渡慶次小学校 知花美音さん「コロナの影響によって学校が3月23日卒業が、3月3日で急に終わりました。朝から号泣して大変でした。これからの人生大変なこと楽しいこと嬉しいこと沢山あると思うけど何事にも負けず進んでいって楽しんでくださいお元気に。」
中学校の卒業式も、保護者の参加人数を制限するなど感染対策の中行われました。卒業生「在校生はいなかったがかったんですけど、保護者の参加はできたのでよかったと思います」祖母「先生や皆さんのおかげでちゃんとできてよかったと思います」
新年度を迎えても、県立学校では5月いっぱい一斉休校に、小中学校でもたびたび臨時休校になるなど、学校に行けない日々が続きました。

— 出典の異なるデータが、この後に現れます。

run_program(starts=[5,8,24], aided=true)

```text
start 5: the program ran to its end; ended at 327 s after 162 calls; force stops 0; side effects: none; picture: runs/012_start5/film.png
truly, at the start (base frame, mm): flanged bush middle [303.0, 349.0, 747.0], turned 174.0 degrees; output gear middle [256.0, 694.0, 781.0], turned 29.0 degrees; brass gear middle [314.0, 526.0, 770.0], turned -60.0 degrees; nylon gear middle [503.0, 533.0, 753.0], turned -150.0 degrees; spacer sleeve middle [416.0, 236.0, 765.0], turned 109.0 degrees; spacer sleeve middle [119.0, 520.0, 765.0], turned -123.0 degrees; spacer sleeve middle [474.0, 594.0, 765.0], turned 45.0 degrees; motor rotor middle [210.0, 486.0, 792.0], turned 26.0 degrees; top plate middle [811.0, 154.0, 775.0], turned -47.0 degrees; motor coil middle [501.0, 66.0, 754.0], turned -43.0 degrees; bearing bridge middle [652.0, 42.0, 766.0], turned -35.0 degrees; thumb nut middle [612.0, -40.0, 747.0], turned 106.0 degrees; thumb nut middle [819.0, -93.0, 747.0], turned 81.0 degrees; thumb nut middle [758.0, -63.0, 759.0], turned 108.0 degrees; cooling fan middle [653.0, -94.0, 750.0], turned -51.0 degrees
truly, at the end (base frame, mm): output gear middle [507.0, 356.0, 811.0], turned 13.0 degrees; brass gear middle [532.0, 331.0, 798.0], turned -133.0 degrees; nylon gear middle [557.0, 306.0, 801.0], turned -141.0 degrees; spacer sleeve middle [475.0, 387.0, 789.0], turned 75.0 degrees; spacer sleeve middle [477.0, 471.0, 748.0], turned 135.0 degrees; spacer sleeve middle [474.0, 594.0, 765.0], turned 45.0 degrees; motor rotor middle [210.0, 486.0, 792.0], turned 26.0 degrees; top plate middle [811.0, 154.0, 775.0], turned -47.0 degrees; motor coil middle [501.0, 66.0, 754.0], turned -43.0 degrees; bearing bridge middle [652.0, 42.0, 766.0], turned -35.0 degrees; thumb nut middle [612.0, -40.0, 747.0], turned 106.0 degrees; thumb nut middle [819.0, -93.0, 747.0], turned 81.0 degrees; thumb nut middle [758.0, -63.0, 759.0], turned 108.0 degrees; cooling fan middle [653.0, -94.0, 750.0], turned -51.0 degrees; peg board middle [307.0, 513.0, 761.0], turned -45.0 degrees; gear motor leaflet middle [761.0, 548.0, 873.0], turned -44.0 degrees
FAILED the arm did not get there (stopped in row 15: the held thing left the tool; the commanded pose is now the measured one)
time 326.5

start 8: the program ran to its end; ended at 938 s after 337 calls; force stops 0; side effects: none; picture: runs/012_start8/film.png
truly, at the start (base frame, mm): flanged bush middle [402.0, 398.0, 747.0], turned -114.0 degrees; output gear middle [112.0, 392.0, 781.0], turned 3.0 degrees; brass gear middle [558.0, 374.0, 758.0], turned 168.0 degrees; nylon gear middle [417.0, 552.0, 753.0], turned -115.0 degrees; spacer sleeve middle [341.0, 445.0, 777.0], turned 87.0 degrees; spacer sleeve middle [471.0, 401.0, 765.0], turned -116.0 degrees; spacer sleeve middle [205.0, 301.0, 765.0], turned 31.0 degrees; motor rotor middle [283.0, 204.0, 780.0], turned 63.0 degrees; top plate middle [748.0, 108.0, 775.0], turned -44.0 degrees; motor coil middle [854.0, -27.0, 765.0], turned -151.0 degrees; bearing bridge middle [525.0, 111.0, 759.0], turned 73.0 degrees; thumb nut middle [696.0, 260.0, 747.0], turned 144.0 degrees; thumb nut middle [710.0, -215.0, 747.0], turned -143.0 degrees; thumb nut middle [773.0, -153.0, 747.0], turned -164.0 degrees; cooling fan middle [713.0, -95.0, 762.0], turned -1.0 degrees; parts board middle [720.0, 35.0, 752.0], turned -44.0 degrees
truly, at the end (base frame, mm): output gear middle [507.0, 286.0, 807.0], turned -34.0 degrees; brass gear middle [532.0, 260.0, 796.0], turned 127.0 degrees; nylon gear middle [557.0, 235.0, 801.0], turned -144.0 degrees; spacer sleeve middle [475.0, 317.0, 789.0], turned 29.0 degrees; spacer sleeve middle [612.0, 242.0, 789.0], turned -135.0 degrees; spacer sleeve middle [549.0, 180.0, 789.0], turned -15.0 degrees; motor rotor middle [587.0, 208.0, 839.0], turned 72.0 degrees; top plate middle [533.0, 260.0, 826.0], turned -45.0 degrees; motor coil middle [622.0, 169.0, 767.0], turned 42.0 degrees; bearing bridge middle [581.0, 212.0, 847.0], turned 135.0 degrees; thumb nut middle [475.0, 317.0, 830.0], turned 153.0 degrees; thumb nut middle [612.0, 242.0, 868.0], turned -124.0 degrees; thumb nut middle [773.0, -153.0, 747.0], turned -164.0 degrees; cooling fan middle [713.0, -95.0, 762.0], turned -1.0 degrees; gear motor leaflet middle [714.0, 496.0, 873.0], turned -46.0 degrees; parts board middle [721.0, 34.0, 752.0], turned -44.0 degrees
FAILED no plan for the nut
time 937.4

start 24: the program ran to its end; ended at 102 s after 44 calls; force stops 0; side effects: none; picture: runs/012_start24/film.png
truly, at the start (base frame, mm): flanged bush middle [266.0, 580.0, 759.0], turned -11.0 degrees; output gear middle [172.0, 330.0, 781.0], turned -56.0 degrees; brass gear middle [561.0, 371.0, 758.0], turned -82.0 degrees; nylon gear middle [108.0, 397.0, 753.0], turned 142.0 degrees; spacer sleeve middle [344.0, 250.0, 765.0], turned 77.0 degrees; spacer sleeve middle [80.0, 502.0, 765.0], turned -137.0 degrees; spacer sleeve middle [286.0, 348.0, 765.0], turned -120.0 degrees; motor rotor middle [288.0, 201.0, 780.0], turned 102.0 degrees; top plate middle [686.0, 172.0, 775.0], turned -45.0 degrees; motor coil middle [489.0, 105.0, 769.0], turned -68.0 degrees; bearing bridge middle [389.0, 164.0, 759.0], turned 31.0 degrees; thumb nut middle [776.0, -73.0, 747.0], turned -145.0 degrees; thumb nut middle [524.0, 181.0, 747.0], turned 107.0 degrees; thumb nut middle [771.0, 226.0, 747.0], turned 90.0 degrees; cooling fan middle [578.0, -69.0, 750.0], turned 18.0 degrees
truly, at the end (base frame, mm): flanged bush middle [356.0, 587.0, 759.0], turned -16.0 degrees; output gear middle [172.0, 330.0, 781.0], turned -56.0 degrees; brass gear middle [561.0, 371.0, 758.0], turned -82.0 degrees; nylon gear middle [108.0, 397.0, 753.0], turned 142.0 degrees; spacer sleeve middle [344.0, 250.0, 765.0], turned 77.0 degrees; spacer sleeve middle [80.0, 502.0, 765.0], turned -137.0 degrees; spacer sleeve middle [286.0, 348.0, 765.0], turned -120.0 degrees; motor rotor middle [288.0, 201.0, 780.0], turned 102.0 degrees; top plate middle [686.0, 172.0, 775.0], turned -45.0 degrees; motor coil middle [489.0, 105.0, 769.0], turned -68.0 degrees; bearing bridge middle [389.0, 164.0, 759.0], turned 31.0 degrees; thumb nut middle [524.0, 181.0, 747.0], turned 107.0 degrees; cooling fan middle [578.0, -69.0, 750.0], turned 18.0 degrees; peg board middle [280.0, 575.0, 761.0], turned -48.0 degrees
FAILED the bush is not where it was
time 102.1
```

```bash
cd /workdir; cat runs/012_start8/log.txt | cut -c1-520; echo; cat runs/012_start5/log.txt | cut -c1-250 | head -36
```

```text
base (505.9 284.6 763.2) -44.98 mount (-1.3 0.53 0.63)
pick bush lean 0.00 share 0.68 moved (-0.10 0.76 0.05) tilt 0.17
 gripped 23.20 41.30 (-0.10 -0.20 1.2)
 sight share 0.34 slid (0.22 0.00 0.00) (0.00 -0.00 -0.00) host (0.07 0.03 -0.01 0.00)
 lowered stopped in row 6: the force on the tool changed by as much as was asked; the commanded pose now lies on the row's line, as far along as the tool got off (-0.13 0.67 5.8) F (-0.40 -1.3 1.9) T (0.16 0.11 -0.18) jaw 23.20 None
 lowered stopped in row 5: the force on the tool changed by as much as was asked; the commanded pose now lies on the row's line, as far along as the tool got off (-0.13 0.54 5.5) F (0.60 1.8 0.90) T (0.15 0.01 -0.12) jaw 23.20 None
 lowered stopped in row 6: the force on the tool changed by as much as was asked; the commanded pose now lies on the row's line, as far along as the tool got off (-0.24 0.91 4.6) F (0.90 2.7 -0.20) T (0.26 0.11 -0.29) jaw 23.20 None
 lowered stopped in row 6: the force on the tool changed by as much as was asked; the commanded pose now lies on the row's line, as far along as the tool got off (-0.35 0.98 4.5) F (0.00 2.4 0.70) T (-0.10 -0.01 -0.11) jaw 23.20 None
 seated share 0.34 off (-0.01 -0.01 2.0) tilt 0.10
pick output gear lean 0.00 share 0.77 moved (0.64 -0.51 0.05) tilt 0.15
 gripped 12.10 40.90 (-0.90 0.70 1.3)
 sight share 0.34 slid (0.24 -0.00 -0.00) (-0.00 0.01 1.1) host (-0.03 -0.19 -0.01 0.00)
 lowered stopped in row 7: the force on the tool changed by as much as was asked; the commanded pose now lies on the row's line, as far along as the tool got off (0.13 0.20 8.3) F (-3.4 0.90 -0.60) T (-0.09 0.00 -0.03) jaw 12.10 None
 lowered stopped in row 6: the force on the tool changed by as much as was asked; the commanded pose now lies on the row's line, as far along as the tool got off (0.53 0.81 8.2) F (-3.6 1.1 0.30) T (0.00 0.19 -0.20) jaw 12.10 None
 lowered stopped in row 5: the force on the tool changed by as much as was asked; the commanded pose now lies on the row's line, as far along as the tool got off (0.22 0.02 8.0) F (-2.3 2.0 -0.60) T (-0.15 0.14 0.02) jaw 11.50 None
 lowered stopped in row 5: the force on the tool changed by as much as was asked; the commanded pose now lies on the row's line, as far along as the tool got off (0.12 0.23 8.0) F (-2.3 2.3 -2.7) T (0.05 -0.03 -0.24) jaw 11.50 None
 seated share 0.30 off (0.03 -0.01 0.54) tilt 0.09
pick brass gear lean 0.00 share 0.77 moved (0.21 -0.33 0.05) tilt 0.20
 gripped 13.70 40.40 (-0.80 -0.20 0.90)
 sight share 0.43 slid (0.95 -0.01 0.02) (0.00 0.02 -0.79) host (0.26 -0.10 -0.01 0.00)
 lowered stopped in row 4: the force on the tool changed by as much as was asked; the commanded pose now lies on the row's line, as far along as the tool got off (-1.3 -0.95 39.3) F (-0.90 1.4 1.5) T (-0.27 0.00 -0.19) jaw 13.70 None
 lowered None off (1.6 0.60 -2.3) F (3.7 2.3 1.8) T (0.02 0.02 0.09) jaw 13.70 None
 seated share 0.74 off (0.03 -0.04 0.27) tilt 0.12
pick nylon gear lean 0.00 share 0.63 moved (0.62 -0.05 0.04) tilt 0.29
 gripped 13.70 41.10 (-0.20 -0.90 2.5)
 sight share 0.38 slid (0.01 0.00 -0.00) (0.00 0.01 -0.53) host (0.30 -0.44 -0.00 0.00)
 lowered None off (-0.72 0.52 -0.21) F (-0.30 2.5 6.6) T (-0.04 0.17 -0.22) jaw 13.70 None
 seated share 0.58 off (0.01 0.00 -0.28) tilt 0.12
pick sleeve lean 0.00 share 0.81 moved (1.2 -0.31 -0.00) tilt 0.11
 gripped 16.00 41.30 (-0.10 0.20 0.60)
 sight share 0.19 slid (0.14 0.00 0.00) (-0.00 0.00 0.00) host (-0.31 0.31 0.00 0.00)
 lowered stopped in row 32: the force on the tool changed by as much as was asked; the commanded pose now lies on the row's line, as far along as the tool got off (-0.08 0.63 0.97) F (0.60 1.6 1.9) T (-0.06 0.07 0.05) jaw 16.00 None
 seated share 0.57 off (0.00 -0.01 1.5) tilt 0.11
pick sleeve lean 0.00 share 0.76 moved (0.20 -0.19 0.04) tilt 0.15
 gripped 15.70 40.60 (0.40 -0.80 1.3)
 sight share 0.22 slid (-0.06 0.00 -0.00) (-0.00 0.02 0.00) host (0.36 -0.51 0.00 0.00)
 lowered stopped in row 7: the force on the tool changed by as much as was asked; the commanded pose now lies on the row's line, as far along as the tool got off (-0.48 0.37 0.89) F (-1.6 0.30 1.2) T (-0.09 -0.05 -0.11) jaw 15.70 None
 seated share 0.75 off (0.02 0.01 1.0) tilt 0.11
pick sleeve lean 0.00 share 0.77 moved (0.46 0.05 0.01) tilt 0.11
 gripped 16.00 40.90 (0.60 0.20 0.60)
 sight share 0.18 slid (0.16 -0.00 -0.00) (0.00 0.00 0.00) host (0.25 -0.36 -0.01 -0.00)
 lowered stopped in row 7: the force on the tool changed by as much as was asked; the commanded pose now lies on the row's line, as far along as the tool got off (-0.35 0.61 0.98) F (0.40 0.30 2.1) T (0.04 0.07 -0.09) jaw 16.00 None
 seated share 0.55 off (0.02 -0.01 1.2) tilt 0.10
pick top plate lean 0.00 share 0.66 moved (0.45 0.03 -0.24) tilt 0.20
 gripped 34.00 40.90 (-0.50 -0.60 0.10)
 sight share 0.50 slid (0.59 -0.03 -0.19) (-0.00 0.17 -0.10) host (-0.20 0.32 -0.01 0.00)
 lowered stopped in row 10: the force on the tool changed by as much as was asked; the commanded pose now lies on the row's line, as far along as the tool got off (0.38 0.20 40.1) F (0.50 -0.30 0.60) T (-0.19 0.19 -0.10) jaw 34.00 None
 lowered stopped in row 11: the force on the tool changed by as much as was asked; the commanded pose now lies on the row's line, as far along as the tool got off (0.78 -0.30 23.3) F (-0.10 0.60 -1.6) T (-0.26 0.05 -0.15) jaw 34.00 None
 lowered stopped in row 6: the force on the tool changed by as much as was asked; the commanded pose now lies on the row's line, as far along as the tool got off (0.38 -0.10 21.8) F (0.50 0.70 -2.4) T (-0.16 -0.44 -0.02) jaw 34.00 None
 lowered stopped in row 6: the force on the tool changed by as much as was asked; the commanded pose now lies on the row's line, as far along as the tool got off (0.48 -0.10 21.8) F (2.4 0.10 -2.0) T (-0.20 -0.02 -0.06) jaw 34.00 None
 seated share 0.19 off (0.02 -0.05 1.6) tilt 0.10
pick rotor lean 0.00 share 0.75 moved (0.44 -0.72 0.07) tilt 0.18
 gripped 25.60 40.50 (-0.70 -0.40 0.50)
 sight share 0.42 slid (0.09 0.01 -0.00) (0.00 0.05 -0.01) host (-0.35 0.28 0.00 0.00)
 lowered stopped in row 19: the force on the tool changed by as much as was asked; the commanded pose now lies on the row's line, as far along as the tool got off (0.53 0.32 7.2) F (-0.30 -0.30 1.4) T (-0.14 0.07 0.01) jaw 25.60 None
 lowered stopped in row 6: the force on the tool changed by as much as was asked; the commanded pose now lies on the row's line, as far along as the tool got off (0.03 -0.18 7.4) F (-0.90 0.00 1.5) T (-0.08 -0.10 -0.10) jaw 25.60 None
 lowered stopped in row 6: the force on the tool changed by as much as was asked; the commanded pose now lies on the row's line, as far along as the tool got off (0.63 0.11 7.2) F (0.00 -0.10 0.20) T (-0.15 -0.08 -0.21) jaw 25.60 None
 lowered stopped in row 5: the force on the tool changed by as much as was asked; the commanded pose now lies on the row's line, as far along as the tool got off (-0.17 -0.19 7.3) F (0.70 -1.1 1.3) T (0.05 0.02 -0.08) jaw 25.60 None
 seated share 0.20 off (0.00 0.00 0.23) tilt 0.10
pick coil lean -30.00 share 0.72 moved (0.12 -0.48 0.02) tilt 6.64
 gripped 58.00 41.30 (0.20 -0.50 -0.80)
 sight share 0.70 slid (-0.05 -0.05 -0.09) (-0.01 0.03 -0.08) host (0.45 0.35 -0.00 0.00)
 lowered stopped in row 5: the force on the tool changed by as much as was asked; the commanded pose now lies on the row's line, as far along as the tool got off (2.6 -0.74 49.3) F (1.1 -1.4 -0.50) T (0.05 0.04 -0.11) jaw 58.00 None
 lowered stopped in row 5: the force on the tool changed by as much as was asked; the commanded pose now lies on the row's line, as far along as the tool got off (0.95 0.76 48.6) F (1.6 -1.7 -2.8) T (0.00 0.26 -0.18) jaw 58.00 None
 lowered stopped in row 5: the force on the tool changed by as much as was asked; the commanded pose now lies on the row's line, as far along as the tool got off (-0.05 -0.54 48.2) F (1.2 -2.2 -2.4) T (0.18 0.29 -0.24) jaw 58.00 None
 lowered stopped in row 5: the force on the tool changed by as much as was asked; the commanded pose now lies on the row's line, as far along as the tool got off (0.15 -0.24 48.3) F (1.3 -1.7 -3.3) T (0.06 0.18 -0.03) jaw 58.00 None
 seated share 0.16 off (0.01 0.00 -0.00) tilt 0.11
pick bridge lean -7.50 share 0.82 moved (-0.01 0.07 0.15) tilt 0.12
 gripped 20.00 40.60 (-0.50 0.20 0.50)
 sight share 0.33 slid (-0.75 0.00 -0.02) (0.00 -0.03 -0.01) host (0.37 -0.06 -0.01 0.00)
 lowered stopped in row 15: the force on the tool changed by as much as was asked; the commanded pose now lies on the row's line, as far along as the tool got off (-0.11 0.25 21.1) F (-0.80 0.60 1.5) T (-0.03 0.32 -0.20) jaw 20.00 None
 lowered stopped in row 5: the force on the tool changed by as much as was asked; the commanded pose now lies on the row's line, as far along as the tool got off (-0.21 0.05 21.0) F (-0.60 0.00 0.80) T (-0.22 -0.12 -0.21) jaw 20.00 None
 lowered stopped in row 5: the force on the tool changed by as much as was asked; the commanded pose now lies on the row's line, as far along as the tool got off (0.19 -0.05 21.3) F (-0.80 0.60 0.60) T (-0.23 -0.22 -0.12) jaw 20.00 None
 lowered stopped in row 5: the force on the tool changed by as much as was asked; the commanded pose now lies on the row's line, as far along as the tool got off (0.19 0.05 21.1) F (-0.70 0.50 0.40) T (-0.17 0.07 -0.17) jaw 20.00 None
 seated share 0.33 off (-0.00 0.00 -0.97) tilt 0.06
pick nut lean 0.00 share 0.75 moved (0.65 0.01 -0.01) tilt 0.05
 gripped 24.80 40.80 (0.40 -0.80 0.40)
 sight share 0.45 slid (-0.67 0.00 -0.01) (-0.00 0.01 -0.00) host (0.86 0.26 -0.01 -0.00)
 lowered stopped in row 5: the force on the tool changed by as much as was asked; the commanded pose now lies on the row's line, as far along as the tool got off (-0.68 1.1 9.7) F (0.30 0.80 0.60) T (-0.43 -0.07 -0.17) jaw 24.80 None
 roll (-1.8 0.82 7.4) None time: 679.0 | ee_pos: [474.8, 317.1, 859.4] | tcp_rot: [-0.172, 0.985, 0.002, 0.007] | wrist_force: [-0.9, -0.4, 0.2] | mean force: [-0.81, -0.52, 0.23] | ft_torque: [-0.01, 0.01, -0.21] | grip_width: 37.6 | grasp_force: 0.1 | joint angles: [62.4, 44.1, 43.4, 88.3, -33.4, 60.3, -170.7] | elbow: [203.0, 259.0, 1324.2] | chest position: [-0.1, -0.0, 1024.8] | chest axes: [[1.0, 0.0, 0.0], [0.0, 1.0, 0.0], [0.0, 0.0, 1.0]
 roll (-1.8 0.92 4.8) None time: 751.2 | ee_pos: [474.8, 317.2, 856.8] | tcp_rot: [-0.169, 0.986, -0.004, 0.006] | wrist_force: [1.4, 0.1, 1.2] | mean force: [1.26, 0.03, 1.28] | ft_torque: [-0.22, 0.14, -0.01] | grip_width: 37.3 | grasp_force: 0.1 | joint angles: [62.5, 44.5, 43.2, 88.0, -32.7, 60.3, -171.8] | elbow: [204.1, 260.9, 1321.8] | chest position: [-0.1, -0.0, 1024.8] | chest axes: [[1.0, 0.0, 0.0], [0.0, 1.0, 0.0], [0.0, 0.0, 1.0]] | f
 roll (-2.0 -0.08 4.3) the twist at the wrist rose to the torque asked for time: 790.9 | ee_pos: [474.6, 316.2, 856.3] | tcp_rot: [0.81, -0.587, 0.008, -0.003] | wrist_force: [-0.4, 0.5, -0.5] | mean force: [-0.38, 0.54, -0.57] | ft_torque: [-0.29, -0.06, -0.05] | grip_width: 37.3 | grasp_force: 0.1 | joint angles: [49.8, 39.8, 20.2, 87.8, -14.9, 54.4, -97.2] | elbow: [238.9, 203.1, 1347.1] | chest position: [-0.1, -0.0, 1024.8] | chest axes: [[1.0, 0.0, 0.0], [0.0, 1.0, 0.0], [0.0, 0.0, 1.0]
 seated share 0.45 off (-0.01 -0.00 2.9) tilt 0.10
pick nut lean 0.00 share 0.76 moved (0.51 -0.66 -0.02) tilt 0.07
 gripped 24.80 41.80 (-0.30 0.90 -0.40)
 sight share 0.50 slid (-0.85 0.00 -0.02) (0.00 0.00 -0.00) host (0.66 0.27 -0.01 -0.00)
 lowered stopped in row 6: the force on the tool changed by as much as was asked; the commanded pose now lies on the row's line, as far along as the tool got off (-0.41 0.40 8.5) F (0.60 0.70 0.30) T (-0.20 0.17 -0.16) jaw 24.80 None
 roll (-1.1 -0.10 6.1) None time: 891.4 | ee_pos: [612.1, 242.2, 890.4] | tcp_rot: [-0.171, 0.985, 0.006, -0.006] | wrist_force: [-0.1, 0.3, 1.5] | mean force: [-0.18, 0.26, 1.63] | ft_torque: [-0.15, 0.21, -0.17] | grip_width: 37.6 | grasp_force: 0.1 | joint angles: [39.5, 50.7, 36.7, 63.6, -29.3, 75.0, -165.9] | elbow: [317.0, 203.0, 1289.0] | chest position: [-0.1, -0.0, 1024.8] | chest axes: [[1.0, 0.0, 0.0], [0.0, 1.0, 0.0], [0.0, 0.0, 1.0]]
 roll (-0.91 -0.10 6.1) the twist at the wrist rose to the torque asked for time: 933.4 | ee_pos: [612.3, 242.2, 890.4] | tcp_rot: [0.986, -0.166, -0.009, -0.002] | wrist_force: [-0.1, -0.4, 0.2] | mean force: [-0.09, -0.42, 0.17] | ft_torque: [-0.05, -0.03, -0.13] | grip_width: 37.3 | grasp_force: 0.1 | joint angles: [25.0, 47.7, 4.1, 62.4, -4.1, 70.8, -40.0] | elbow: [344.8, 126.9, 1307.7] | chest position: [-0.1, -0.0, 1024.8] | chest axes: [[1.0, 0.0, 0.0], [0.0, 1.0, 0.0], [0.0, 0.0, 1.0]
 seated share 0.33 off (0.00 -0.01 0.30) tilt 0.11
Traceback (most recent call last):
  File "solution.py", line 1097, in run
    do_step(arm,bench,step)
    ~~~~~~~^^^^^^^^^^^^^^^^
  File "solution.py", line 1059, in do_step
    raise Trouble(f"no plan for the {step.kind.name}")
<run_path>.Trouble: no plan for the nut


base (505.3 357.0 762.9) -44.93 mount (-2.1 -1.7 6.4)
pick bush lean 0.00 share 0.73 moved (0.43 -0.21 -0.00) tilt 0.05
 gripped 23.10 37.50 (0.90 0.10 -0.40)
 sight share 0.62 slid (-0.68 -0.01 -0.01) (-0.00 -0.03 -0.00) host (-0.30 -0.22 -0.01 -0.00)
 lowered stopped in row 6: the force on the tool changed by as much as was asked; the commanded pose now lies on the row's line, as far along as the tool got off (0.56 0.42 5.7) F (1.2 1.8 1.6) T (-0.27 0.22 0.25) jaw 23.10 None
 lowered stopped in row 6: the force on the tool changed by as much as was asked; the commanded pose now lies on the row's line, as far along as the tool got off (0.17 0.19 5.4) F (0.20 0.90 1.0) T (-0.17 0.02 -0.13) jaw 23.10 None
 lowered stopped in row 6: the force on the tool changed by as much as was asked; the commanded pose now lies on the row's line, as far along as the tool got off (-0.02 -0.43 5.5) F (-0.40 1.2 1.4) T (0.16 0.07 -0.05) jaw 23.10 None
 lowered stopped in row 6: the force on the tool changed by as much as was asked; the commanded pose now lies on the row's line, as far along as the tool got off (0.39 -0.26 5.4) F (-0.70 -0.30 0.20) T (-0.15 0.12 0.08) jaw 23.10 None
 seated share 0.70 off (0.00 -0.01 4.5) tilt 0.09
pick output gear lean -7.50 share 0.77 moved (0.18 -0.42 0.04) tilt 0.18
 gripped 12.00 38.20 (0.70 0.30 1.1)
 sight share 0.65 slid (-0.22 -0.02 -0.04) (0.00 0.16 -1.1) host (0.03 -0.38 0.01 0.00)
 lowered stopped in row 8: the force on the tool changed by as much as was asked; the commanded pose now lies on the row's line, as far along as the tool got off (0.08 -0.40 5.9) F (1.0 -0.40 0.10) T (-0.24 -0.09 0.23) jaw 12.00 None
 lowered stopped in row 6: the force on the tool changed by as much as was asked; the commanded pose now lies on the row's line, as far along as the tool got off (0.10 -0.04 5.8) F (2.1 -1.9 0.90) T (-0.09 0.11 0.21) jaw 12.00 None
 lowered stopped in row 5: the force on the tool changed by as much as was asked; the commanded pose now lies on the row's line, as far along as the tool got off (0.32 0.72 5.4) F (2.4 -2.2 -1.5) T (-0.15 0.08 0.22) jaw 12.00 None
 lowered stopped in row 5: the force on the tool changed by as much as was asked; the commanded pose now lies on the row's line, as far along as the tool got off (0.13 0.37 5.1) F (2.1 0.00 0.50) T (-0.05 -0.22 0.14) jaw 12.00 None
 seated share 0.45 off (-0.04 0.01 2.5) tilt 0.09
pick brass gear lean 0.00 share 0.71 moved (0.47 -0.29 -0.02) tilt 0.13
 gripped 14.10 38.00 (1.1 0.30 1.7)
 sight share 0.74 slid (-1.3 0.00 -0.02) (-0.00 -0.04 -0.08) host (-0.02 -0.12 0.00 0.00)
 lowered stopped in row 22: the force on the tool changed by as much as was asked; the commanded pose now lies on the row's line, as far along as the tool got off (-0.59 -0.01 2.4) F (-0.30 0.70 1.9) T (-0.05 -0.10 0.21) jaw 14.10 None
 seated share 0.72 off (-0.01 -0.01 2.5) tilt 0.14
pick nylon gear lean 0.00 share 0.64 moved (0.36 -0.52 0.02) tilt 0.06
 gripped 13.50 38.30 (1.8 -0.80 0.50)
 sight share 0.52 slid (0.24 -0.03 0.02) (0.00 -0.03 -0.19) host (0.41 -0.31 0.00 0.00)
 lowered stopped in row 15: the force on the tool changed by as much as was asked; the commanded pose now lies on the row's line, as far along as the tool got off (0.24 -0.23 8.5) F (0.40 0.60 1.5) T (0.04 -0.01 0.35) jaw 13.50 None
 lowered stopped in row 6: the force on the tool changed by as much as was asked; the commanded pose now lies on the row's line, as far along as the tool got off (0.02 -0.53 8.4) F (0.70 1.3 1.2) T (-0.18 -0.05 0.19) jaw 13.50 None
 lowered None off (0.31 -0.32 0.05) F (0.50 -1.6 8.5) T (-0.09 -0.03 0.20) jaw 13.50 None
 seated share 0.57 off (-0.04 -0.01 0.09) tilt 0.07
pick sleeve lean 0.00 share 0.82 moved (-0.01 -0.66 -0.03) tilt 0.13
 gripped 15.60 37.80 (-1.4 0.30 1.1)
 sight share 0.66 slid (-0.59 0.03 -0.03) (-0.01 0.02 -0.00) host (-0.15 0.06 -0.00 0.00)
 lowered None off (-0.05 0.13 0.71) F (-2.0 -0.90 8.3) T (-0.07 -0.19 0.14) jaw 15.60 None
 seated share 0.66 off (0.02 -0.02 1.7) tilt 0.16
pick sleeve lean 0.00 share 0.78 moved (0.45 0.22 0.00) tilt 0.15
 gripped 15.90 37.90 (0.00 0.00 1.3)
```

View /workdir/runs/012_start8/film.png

こうした中、休校の”しわ寄せ”を受けていたのが、国の休校措置の対象とはならなかった、学童。竹の子学童クラブ・久手堅さん「休校になったことで、保護者の方が仕事でいない間に、自分たちが預かって居場所を作るっていうのはできるが、(感染)防止とはかけ離れている。」
仕事の都合がつかない家庭にとって、子どもたちの居場所を作ったのが学童でしたが、職員にはコロナから子どもを守らなければいけない負担がのしかかりました。
5月に入り、徐々に学校生活が再開。小学校にはマスク姿の新1年生が入ってきました。また、コロナによる閉塞感が広がる中、支援の手を差し伸べる人もいました。
Q買いに来たのは?小学生「4回目くらいです、今まで食べてきた弁当屋の中でも一番おいしいです」
豊見城市の弁当店では、休校中の子どもや家庭のためにと、150円で弁当を提供。多くの子どもたちがお弁当箱を片手に通いました。
また、あたたかいお弁当の支援は、ここにも。那覇市でカラオケ店を経営する親泊さんは、学校が休校となり情報が行き届きにくい外国人留学生のために、無料で弁当を配布。親泊さん「こういう活動を通して来る留学生の方たちに、今、沖縄では(感染者が)何名いるであったり、どうゆう対策をしているだったり、お店を通して彼らに伝えていけるかなと思ってます」異国の地で学ぶ留学生にとって、心の支えにもなりました。
先生「みなさんこんにちは。この動画は小学校国語原稿用紙の正しい使い方についての動画です」
短い夏休みを経てもなお、休校が続いていた8月、那覇市の小学校には先生たちの姿が。今後遠隔授業に対応するため、試行錯誤しながら動画の撮影に励んでいました。
先生「普段45分の授業でやっていること、しかも子どもが目の前にいてやり取りをしながら探りながら流すことができるのが授業ですが動画はそれができない。だからなおさら子どもたちの姿を想像しながら語り掛ける」
そして、今。大事な冬を迎えた受験生たち。那覇市にあるこちらの塾では、今年、48人が大学受験に挑むため、受験生活の真っ只中です。
新型コロナによって、学びの場が奪われた今年。それを取り戻し、未来に進むため子どもから大人まで、教育現場の奮闘が続いています。